J Bone Joint Surg Br. 1998 Jan;80(1):169-72. doi: 10.1302/0301-620x.80b1.7811.
We obtained simultaneous measurements of sagittal knee laxity in 12 consecutive patients after reconstruction of the anterior cruciate ligament (ACL), using the Stryker laxity tester and radiostereometric analysis (RSA). The mean anteroposterior (AP) displacement when a 90 N load was applied in both directions was 5.3 +/- 2.7 mm with RSA and 9.8 +/- 1.6 mm with the external device (p < 0.001). The corresponding measurements at a load of 180 N were 5.7 +/- 2.4 mm and 13.8 +/- 3.7 mm, respectively (p < 0.001). More than 50% of the sagittal knee movement, as measured by the external device at a load of 180 N, was not true femorotibial displacement of the joint but was due to soft-tissue deformation.

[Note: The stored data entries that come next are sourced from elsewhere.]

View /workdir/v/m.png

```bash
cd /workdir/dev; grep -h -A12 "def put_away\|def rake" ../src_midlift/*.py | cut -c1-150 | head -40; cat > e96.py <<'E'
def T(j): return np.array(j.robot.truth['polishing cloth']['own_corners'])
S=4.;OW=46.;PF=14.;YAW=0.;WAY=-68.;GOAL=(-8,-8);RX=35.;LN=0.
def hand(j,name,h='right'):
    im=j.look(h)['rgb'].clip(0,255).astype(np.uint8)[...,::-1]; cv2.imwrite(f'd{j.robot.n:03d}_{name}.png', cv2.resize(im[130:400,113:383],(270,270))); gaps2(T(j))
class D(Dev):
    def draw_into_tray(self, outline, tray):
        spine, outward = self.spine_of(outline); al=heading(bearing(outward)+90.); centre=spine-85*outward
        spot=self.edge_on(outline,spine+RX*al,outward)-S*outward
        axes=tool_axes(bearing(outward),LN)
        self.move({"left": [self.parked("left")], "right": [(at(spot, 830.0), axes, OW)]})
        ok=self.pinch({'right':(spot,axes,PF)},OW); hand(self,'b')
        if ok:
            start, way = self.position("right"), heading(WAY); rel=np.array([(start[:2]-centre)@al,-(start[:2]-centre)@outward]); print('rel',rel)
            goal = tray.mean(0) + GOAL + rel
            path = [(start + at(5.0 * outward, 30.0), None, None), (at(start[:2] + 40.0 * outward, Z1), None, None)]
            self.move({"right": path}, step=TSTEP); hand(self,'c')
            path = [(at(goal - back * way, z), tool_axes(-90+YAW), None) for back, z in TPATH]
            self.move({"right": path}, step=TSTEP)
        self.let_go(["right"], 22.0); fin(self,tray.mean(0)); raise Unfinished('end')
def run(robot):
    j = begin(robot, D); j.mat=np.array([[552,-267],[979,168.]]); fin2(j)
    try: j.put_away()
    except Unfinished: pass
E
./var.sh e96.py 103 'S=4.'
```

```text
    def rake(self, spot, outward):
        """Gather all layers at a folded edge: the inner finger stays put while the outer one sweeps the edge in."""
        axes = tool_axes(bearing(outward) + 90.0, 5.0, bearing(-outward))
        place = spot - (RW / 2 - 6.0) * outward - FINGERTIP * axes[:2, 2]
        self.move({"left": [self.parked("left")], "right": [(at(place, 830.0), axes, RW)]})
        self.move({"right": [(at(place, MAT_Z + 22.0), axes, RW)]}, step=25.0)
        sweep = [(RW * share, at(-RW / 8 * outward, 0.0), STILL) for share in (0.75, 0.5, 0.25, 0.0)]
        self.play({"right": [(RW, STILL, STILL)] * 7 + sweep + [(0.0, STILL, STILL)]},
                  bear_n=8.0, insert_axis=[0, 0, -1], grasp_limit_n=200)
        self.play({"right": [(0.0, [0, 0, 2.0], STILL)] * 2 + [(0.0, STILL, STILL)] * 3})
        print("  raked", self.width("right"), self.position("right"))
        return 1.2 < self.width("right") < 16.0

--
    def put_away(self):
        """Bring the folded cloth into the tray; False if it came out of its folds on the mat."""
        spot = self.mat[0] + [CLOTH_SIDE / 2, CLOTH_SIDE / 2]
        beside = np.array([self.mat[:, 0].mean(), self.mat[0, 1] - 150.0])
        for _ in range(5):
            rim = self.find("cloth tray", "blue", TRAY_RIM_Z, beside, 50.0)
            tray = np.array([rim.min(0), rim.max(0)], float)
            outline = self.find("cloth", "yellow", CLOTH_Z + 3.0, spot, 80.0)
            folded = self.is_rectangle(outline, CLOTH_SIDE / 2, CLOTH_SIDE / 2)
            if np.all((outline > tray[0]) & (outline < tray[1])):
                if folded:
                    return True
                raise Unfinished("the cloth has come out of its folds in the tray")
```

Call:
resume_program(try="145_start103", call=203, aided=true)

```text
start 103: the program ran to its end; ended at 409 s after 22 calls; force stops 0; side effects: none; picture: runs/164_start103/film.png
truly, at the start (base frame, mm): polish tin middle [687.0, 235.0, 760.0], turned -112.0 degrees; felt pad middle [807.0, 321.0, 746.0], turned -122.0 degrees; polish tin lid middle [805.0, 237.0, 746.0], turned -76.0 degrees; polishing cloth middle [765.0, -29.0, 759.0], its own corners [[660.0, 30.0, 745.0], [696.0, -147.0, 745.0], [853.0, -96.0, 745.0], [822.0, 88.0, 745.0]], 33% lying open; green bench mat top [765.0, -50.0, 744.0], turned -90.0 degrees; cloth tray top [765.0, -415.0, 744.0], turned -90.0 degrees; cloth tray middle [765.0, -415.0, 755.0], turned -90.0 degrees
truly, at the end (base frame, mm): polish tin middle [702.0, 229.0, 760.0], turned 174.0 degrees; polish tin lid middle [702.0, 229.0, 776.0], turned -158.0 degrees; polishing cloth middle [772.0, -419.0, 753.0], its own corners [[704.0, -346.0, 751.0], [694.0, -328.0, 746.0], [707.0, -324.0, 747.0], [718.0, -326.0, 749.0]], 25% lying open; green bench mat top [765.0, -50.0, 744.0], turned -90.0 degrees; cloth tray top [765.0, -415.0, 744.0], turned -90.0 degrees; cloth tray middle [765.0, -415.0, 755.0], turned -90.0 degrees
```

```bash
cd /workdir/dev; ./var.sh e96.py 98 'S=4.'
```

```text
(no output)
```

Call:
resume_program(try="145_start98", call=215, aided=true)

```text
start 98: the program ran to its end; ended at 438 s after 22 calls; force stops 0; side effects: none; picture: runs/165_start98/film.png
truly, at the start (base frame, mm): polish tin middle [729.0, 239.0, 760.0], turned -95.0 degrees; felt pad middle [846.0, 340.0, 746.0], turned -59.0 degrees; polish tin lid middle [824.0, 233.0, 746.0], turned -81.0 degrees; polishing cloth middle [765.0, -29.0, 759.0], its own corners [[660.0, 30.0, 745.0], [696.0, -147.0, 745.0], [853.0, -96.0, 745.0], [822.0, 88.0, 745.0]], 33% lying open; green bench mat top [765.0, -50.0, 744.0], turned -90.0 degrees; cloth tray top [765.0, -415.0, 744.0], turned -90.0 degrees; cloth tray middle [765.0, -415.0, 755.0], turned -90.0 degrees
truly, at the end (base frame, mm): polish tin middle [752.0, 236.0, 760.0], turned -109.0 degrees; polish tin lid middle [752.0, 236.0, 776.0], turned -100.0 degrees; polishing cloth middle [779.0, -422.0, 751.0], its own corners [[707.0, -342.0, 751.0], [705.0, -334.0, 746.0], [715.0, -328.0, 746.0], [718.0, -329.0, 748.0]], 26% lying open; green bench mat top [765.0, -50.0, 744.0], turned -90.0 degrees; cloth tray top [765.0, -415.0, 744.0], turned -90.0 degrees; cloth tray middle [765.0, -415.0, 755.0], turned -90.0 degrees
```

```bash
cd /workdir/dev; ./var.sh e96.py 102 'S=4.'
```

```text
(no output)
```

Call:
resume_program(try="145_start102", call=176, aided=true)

我们使用史赛克松弛度测试仪和放射立体测量分析(RSA),对12例连续的前交叉韧带(ACL)重建术后患者的膝关节矢状面松弛度进行了同步测量。在两个方向施加90 N负荷时,RSA测量的平均前后(AP)位移为5.3±2.7 mm,外部设备测量的为9.8±1.6 mm(p<0.001)。在180 N负荷下的相应测量值分别为5.7±2.4 mm和13.8±3.7 mm(p<0.001)。在180 N负荷下,通过外部设备测量,超过50%的膝关节矢状面运动并非关节真正的股胫位移,而是由于软组织变形所致。